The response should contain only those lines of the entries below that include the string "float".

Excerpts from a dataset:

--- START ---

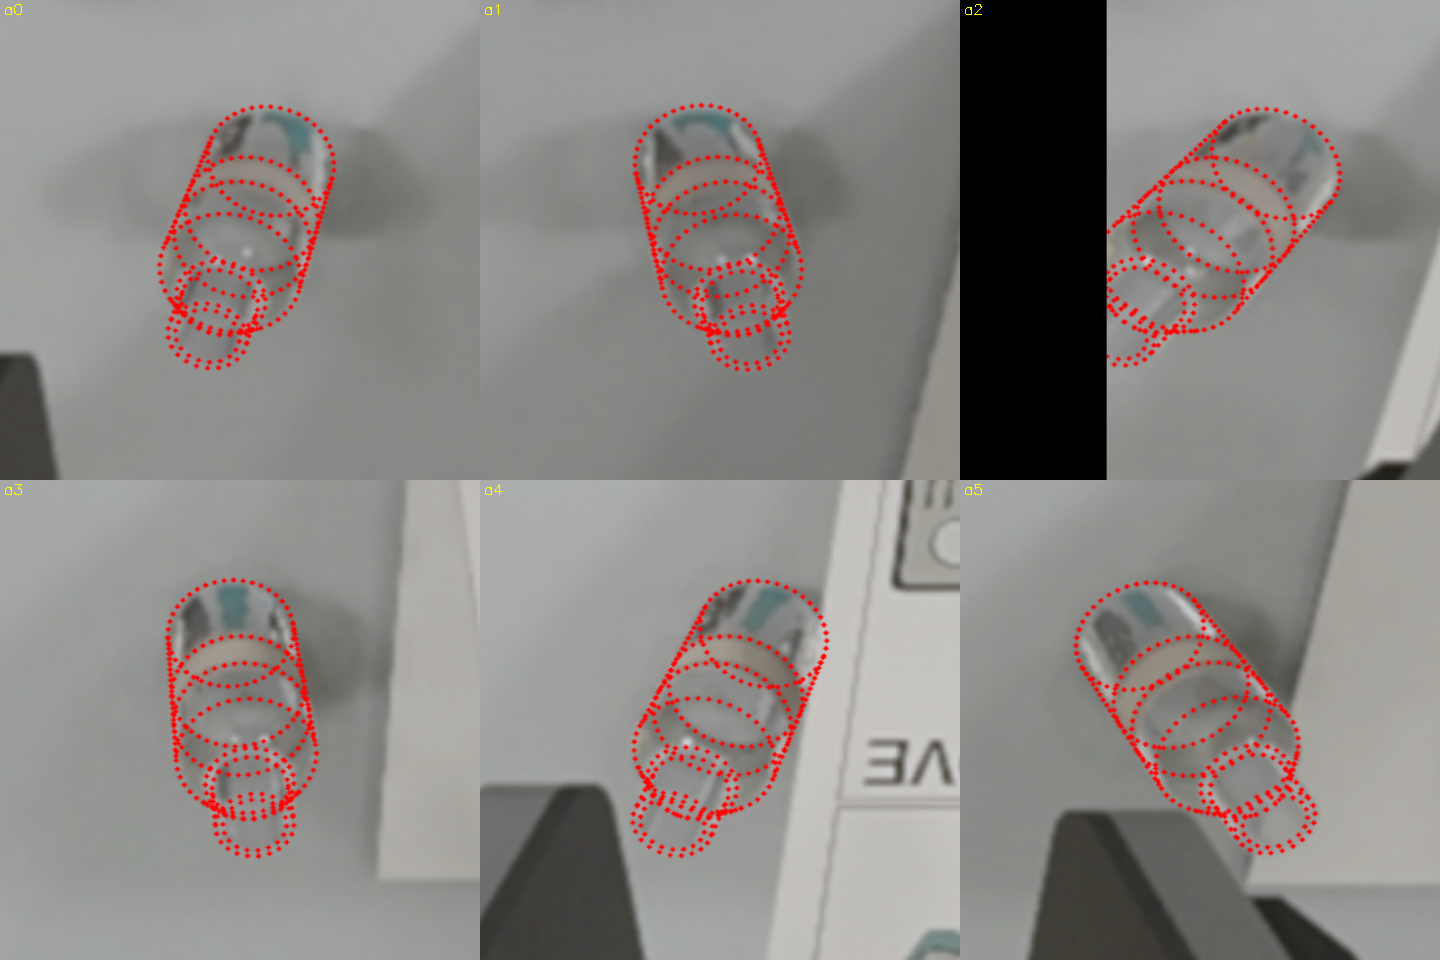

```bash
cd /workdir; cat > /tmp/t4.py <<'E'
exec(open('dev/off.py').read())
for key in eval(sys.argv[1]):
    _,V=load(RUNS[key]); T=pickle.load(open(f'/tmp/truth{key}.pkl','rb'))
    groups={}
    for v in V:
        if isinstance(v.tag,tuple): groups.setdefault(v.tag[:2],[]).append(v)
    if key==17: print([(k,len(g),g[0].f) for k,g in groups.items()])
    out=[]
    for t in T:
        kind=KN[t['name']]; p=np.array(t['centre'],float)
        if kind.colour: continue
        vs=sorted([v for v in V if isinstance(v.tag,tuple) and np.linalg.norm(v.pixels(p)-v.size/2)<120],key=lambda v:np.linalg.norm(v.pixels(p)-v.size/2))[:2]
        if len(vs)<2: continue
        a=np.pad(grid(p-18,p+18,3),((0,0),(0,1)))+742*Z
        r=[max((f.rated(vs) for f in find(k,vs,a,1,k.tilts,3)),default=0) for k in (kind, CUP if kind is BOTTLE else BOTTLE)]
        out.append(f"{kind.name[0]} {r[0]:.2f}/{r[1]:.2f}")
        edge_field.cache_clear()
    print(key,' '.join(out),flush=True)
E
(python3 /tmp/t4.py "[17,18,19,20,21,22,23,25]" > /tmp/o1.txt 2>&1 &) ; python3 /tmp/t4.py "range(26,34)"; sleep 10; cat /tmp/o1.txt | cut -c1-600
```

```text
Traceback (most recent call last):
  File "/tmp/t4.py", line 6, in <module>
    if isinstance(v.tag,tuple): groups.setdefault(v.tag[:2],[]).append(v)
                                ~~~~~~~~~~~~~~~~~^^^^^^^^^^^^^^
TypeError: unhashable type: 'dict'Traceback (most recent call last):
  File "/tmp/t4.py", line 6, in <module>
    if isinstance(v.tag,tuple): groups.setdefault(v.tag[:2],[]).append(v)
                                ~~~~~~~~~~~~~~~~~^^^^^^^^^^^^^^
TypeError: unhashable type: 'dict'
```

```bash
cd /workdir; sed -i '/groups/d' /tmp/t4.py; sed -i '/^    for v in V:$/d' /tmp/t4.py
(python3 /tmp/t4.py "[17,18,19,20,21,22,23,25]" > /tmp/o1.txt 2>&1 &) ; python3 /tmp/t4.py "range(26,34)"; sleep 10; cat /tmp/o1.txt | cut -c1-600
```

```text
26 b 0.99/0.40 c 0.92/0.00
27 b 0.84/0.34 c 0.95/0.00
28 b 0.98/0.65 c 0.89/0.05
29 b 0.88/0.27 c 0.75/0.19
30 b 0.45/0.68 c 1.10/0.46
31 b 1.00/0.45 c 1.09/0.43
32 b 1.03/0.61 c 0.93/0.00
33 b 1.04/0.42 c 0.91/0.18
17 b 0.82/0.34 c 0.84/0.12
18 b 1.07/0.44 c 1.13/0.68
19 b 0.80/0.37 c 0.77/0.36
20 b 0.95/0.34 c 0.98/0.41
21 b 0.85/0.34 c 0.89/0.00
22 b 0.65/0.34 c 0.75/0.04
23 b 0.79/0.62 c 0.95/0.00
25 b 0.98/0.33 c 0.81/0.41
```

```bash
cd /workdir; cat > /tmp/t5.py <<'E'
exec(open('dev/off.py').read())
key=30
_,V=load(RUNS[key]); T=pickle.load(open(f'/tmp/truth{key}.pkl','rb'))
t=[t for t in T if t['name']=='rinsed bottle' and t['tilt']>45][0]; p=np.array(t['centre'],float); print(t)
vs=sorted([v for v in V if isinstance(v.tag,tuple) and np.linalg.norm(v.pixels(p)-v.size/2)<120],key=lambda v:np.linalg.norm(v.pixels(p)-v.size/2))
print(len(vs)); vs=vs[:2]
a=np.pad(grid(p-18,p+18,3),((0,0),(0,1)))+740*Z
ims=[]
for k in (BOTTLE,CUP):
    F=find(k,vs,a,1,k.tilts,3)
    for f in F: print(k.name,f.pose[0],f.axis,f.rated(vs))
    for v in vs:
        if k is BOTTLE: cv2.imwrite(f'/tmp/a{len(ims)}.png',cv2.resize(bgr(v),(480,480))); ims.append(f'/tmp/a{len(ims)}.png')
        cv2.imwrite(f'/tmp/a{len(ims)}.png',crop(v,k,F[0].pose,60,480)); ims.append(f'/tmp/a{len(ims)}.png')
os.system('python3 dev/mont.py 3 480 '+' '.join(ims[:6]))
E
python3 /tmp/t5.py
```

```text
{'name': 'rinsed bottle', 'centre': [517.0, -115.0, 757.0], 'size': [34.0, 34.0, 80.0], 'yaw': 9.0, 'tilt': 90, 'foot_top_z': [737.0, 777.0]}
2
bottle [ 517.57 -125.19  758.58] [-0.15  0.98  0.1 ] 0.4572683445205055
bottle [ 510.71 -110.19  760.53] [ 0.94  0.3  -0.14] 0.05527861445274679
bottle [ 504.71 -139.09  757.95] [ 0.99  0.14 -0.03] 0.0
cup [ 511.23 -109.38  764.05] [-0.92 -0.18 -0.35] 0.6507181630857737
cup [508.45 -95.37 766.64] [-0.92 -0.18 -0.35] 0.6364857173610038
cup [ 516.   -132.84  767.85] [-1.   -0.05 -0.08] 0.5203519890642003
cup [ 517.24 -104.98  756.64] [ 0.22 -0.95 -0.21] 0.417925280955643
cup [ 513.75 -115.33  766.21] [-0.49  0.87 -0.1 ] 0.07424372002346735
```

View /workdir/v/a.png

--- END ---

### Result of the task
        kind=KN[t['name']]; p=np.array(t['centre'],float)
t=[t for t in T if t['name']=='rinsed bottle' and t['tilt']>45][0]; p=np.array(t['centre'],float); print(t)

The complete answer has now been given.